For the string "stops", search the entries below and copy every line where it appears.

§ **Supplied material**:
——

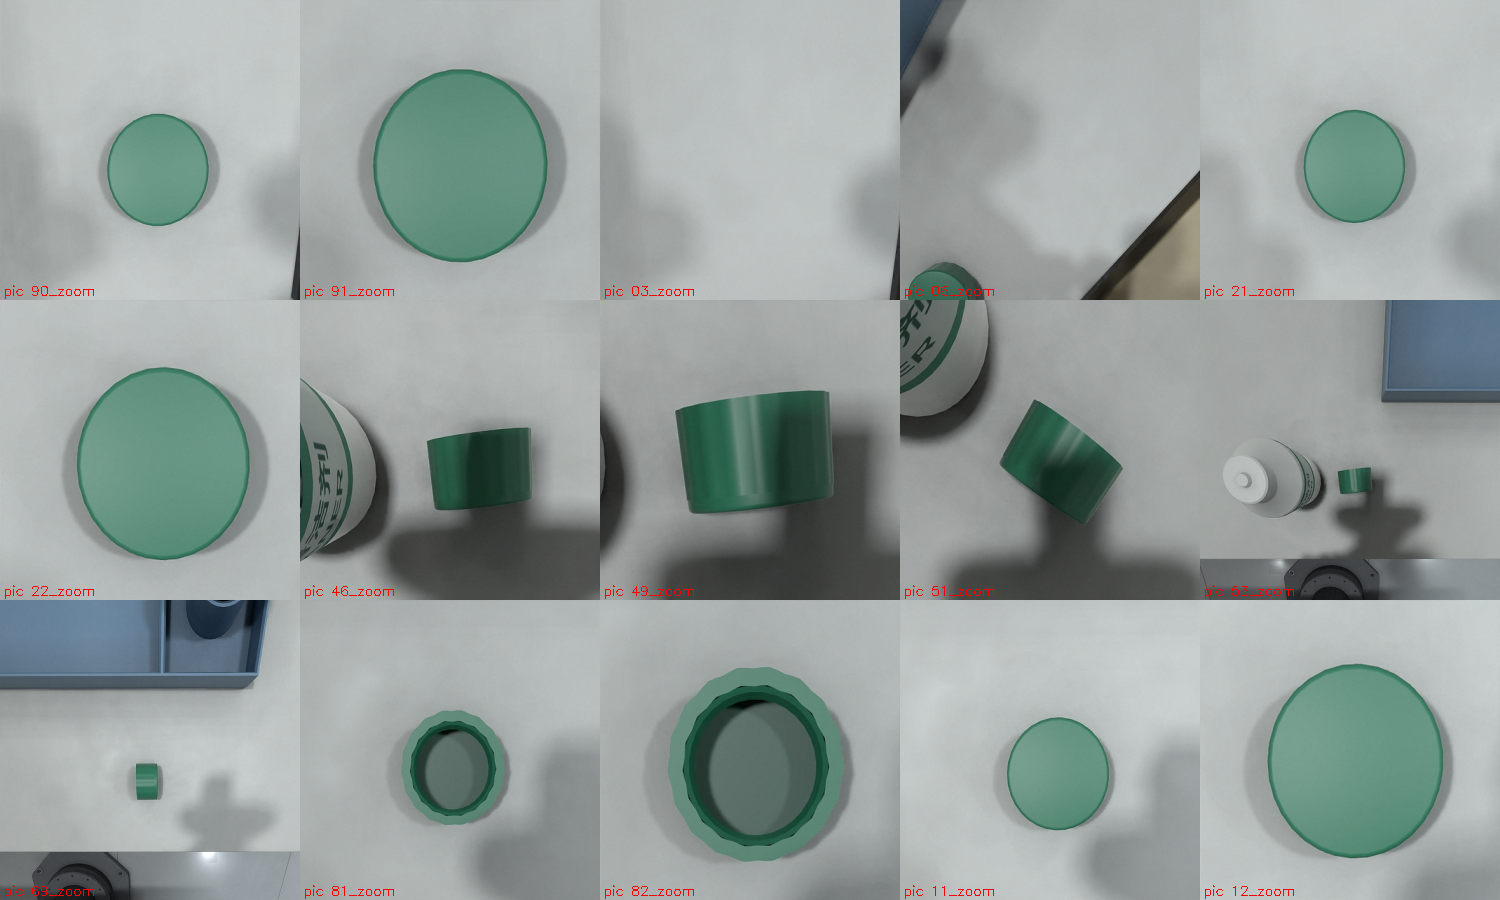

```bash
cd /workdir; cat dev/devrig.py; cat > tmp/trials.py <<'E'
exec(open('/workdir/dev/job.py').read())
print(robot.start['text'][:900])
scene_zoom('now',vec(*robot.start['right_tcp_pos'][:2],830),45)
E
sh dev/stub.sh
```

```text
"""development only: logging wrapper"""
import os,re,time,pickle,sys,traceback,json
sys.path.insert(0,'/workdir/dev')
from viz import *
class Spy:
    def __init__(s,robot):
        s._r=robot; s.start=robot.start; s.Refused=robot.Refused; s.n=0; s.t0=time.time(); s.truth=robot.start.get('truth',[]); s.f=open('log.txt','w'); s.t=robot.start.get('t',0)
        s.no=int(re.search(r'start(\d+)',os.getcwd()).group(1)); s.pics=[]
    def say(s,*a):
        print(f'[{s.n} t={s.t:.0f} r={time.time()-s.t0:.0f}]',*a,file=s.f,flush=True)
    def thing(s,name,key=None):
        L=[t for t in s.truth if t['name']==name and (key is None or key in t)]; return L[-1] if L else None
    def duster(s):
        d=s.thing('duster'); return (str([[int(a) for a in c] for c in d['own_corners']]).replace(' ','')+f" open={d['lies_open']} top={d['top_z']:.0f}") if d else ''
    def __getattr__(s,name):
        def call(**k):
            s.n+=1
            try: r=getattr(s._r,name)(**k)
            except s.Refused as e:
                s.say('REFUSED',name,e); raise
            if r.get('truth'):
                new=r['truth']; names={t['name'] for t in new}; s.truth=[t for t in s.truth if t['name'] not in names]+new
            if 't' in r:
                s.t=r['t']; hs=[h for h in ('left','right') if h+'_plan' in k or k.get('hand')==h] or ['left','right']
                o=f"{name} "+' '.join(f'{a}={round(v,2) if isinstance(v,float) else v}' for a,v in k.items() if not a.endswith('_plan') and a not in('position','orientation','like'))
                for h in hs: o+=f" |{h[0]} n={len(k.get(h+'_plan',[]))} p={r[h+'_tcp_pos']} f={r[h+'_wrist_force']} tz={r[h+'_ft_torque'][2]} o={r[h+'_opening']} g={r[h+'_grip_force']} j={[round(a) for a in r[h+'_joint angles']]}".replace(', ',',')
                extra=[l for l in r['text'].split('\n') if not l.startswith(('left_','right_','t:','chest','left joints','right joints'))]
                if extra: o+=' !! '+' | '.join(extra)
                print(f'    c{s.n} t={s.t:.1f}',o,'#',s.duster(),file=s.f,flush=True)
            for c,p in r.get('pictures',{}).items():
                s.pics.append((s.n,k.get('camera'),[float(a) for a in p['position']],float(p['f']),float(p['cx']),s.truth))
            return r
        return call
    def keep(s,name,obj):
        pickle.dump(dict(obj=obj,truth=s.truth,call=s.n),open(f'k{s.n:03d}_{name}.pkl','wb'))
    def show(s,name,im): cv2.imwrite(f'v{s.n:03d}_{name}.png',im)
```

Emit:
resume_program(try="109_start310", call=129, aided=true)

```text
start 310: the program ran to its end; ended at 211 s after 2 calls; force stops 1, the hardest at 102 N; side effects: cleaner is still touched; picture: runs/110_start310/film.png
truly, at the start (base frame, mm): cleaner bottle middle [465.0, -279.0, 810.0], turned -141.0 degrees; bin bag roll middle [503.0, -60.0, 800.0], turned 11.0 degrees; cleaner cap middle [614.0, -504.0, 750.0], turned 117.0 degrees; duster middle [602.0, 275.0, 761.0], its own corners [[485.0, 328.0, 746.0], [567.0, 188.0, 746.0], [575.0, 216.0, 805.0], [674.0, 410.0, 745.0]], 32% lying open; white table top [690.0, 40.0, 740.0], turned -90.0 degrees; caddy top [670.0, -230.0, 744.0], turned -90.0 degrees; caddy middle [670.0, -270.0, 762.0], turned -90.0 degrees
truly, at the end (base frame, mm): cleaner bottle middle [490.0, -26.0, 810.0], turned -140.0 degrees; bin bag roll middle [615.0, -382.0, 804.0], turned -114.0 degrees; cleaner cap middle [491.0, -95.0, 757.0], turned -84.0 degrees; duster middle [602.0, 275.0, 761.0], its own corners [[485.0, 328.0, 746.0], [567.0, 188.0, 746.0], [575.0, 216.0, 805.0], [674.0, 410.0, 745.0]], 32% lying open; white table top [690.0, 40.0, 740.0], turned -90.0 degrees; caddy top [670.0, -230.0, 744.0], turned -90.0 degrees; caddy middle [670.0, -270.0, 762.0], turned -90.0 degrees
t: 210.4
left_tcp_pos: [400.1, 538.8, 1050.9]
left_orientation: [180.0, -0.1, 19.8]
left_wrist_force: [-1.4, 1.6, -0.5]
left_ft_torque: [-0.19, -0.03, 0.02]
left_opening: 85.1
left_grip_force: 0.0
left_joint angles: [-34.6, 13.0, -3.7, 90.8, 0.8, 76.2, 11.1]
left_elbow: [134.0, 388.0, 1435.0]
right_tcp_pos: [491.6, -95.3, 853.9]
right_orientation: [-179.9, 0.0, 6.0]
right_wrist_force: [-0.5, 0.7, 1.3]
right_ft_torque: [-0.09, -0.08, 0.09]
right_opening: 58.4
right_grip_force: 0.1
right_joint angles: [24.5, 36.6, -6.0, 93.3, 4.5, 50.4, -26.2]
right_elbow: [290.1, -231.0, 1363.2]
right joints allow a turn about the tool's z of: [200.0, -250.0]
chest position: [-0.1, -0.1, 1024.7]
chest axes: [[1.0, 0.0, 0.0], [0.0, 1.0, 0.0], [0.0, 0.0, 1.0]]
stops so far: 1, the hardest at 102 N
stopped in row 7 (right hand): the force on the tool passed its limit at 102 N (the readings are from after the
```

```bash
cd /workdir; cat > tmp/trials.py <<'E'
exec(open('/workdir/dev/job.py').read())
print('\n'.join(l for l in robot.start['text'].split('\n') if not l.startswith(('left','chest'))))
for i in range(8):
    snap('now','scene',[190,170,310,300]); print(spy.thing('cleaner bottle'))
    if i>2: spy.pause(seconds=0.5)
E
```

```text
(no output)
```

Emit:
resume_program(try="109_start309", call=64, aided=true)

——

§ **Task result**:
start 310: the program ran to its end; ended at 211 s after 2 calls; force stops 1, the hardest at 102 N; side effects: cleaner is still touched; picture: runs/110_start310/film.png
stops so far: 1, the hardest at 102 N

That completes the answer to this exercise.